NIGERIANPOLITICS

N’Assembly moves to revise rejected Electoral Act

The National Assembly Monday took steps to repackage the controversial Electoral Act amendment Bill rejected by President Muhammadu Buhari earlier this month.

According to the Nation, Members of Senate and House of Representatives Committees on Independent National Electoral Commission (INEC) held a closed session Monday to articulate ways and means to reconsider contentious clauses of the rejected Bill.

If the Bill is passed by the two chambers, that will be the fourth time the National Assembly will consider and pass the Electoral Act amendment Bill.

President Buhari vetoed the Electoral Act Amendment Bill 2018, citing drafting issues, which he said were likely to affect the interpretation and application of the Principal Act.

President Buhari in separate memos to the Senate President, Bukola Saraki, and the Speaker of House of Representatives, Hon.
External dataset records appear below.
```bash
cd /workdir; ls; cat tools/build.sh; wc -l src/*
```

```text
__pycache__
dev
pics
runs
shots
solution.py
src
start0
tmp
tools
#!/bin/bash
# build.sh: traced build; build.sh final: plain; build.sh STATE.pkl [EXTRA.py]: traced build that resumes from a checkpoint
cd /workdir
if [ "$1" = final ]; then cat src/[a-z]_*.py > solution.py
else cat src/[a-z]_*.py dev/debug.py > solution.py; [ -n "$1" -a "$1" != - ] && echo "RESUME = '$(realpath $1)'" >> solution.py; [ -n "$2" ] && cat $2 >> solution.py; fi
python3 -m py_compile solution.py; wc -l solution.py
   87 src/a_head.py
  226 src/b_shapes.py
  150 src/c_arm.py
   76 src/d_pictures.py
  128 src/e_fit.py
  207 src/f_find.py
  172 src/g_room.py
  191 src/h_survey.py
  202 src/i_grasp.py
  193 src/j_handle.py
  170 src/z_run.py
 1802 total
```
Yakubu Dogara, said that some of the provisions of the Bill would adversely affect the operations of the Independent National Electoral Commission (INEC) if allowed to pass.

The rejection of the Bill by President Buhari was communicated to the presiding officers of the National Assembly in a letter dated September 3, 2018

Although the issue of the use of electronic card readers was not raised by the President in his veto of the Bill, some stakeholders believed that the rejection of the Bill by President Buhari also meant that the card reader will not be used for the conduct of the 2019 general elections.

The Presidency on its part has come up strongly to say that the card reader was not part of what the National Assembly sent to the President for assent.

President Buhari had in March this year turned down the amendment to the Electoral Law, which altered the sequence of elections.

The amendment placed the National Assembly election first, followed by presidential election while governorship and state Houses of Assembly elections would hold last in the order of elections.